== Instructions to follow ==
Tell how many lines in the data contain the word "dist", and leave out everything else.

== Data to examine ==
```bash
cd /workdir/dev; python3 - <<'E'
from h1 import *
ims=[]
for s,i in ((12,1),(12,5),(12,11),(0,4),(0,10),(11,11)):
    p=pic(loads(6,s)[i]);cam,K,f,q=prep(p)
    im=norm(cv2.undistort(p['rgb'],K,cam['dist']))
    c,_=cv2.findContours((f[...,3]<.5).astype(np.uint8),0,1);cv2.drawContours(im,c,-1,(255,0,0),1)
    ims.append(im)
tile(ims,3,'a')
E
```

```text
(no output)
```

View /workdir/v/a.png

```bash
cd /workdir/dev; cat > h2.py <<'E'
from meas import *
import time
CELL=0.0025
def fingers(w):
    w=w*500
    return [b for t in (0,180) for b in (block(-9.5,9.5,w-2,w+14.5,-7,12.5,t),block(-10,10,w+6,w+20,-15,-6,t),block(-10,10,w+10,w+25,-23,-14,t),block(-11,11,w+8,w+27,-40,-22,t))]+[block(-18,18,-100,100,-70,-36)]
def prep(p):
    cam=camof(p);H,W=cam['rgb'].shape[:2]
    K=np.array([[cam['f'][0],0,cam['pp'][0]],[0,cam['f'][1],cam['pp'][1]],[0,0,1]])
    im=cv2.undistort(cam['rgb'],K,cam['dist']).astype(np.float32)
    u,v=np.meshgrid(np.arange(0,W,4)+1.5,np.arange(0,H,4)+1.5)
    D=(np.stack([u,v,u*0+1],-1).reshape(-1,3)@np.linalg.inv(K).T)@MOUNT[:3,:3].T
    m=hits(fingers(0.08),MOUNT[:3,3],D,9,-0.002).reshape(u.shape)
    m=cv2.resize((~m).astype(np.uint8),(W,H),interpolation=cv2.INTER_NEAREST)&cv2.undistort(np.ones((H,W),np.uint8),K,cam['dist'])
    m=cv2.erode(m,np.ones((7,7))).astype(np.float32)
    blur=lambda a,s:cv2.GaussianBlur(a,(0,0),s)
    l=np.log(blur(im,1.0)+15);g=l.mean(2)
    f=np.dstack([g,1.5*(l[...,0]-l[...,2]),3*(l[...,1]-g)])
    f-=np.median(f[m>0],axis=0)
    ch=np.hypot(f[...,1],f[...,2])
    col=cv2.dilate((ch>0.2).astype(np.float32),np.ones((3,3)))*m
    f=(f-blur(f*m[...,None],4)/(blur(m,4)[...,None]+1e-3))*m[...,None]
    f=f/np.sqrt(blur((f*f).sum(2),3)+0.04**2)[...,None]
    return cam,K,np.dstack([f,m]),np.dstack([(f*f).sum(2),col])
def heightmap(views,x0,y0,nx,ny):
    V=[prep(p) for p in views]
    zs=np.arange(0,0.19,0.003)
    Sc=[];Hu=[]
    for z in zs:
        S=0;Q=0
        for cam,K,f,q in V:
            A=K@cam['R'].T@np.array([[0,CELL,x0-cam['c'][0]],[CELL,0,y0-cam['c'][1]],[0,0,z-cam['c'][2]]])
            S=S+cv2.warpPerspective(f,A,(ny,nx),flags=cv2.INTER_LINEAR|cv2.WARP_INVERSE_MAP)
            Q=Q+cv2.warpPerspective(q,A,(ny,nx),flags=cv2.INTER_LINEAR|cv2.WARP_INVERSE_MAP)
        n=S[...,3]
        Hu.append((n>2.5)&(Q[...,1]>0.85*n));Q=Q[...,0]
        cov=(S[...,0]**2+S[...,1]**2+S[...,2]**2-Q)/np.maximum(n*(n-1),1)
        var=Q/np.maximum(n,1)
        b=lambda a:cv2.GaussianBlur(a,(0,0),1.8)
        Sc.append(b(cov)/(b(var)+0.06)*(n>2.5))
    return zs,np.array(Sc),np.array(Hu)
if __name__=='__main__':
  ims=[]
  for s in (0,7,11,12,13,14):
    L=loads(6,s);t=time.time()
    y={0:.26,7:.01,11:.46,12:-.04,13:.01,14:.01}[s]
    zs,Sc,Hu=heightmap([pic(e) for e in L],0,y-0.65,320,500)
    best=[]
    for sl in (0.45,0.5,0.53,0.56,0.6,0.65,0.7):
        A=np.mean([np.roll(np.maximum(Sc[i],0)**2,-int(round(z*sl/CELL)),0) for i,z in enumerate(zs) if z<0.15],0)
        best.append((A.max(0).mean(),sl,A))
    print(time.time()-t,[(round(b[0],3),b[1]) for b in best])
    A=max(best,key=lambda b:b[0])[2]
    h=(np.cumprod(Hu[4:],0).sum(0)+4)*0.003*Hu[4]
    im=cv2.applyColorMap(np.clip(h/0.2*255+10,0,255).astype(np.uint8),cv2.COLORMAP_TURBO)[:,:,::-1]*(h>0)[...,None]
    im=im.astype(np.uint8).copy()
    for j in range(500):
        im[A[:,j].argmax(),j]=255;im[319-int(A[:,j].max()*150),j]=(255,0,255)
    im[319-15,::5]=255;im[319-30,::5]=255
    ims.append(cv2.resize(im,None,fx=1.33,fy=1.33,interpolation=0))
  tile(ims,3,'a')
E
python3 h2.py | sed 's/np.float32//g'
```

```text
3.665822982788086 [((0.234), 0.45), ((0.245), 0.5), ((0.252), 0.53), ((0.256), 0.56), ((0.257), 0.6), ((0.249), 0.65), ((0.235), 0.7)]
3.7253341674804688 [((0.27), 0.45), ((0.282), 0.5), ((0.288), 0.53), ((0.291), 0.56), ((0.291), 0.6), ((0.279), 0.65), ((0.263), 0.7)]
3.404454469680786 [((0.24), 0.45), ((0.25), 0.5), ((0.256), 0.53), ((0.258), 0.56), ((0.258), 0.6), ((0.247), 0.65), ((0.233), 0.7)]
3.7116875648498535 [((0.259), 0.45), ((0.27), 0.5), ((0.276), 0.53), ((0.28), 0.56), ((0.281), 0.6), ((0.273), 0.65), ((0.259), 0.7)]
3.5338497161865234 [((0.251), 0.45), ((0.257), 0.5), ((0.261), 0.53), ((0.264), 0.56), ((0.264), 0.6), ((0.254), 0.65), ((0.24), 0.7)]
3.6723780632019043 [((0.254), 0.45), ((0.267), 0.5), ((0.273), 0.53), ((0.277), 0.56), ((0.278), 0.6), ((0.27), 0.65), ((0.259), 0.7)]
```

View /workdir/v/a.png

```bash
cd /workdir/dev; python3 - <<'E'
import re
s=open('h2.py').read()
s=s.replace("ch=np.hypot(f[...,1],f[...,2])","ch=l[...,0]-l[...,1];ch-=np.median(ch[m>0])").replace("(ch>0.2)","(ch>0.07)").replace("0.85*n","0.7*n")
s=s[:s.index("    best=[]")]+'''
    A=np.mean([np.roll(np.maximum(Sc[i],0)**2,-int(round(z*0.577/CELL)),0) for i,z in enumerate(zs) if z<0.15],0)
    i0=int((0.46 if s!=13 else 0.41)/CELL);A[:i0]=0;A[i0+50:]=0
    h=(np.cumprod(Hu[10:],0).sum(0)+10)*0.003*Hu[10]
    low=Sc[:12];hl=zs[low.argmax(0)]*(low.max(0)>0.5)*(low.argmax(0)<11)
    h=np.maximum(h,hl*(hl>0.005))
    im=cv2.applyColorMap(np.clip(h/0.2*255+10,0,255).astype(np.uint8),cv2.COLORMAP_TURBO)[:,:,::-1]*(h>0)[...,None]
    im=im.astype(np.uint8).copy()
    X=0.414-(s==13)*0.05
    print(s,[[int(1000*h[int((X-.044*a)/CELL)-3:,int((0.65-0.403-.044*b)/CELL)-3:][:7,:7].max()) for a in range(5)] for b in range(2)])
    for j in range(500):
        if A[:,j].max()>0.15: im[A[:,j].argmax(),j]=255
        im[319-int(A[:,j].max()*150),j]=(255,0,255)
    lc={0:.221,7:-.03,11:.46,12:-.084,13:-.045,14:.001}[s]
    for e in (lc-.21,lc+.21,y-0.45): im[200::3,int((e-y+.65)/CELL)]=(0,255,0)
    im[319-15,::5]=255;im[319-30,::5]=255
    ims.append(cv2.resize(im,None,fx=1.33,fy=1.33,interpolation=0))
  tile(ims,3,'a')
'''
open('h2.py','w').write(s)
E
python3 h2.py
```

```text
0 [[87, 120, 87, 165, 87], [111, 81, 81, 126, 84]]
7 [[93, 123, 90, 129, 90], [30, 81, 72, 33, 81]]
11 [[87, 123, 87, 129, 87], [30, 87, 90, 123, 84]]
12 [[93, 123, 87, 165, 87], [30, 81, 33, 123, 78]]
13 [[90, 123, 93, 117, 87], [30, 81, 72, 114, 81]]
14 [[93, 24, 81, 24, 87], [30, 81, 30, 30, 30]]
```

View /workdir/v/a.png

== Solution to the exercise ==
3